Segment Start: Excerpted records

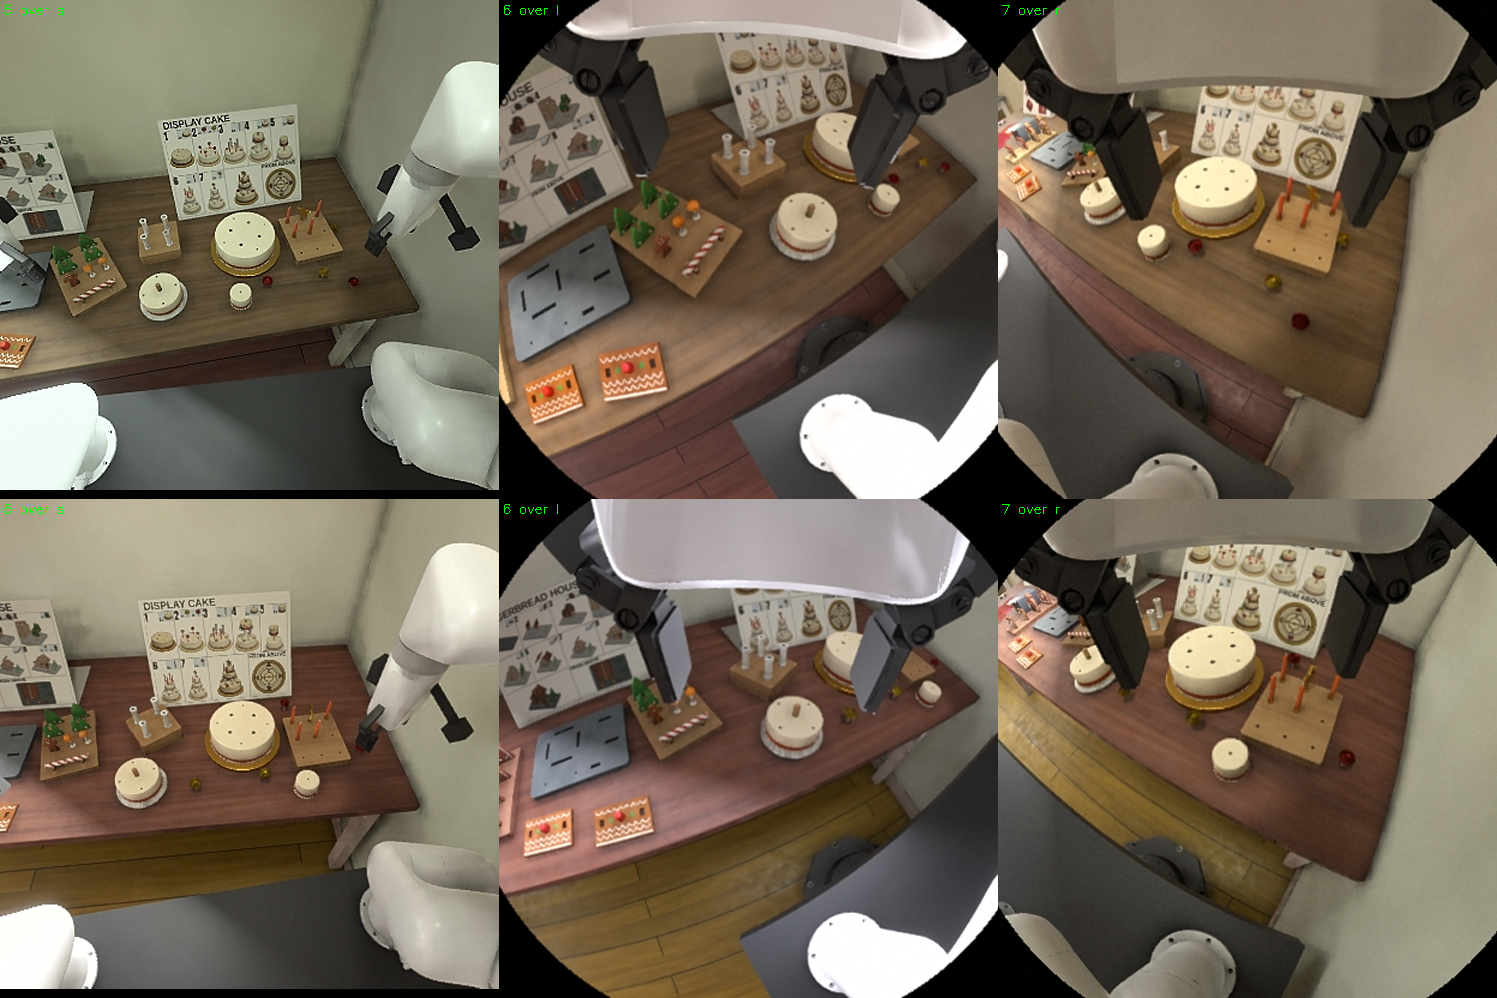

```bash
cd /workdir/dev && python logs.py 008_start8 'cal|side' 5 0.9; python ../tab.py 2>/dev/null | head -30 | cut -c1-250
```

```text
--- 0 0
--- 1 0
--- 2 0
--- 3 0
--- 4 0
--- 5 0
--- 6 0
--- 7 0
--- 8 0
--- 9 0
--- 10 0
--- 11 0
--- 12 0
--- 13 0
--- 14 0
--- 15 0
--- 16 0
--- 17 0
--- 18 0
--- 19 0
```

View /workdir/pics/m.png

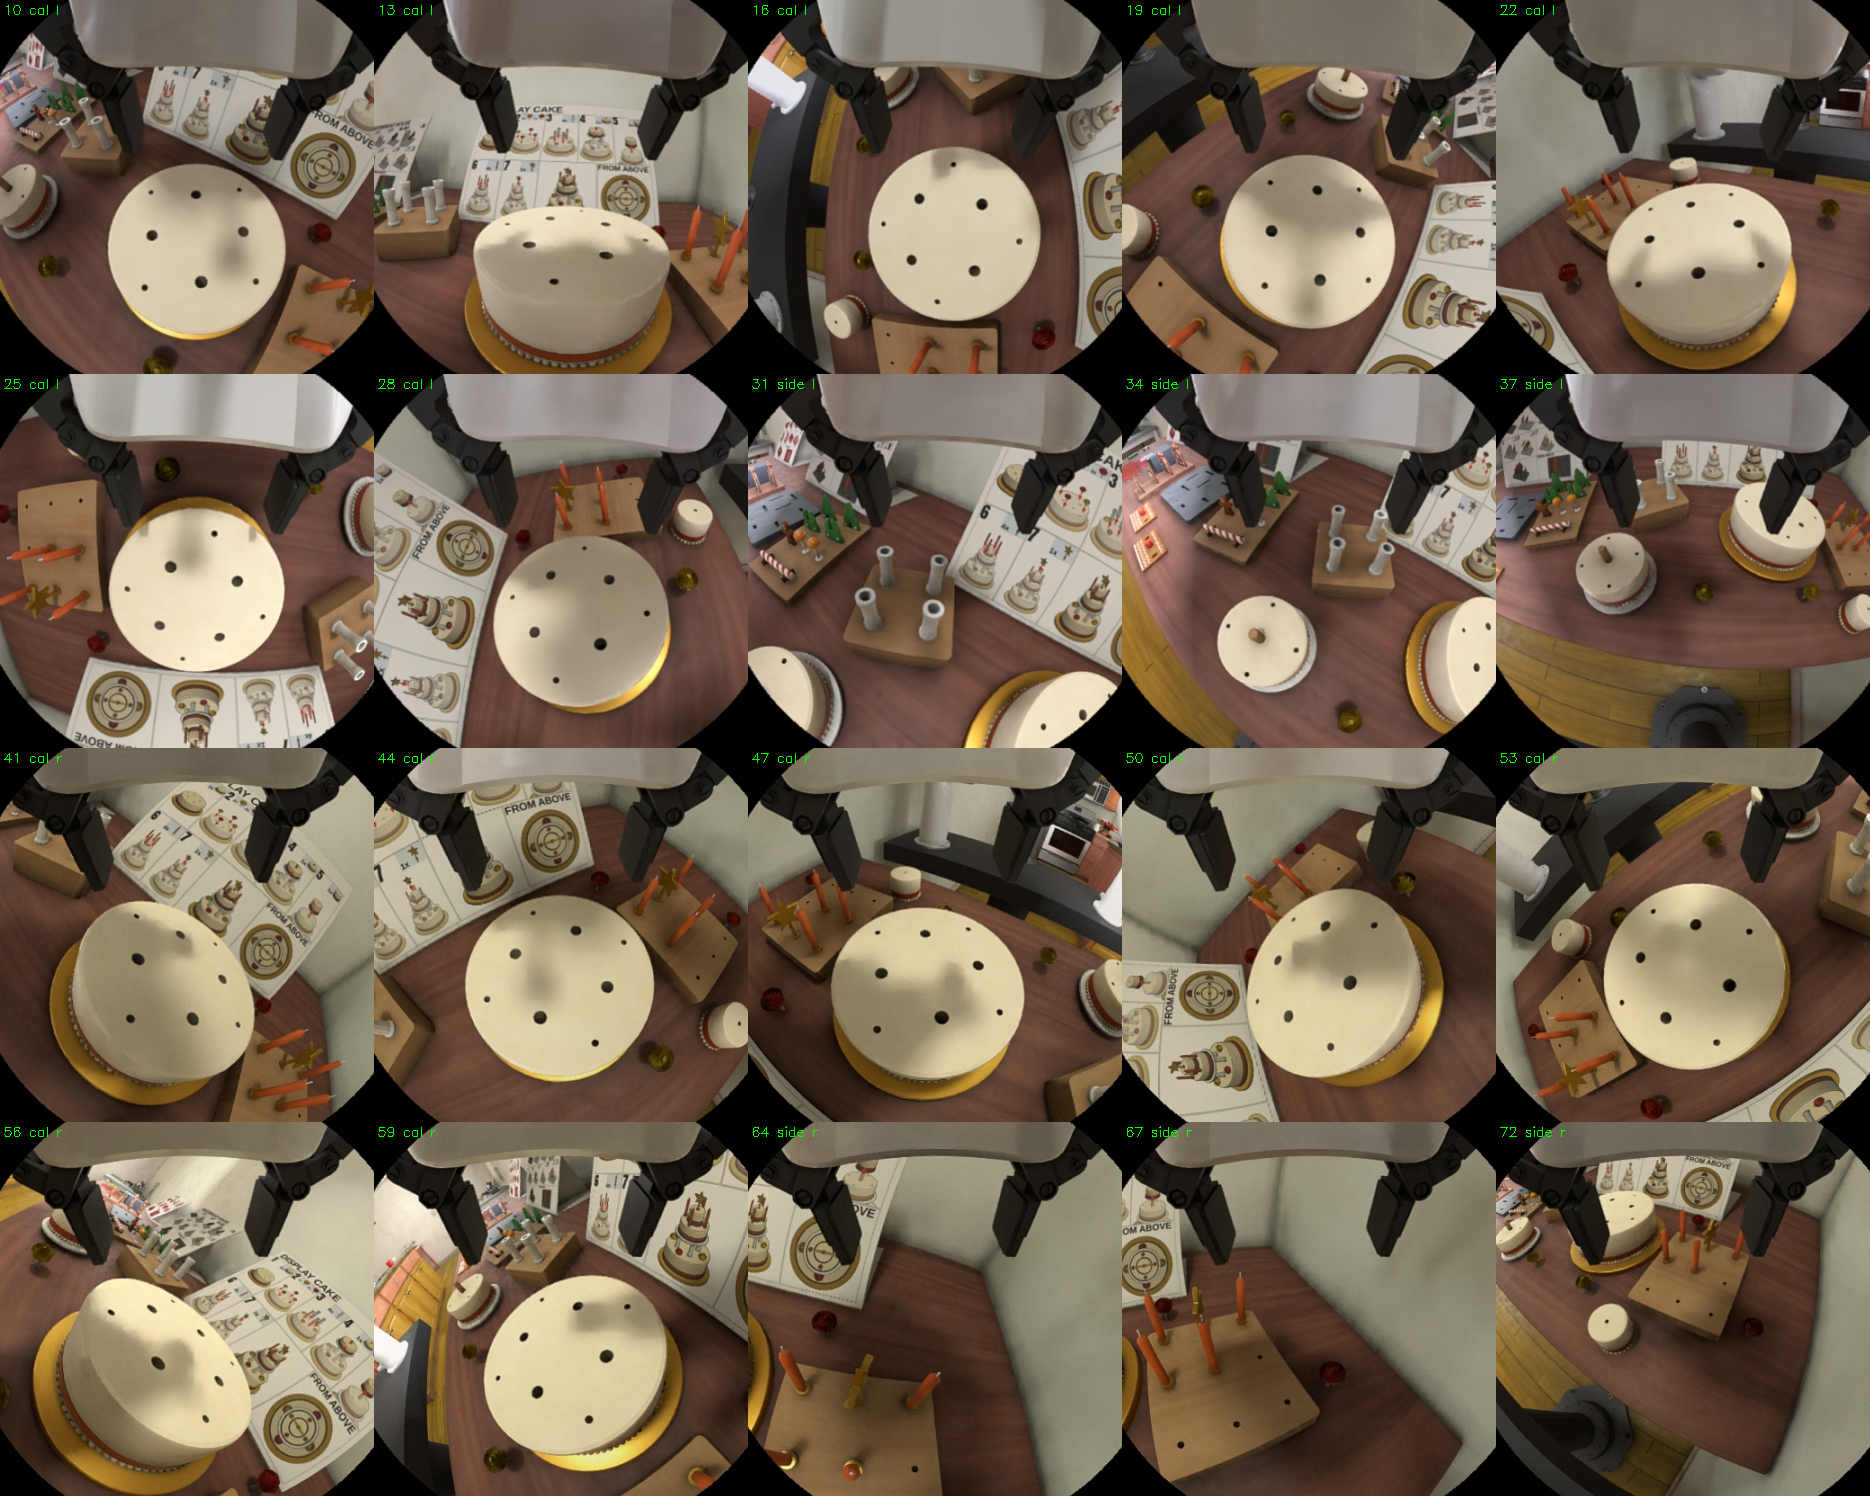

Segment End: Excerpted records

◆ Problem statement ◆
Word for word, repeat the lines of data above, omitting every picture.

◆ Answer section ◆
```bash
cd /workdir/dev && python logs.py 008_start8 'cal|side' 5 0.9; python ../tab.py 2>/dev/null | head -30 | cut -c1-250
```

```text
--- 0 0
--- 1 0
--- 2 0
--- 3 0
--- 4 0
--- 5 0
--- 6 0
--- 7 0
--- 8 0
--- 9 0
--- 10 0
--- 11 0
--- 12 0
--- 13 0
--- 14 0
--- 15 0
--- 16 0
--- 17 0
--- 18 0
--- 19 0
```

View /workdir/pics/m.png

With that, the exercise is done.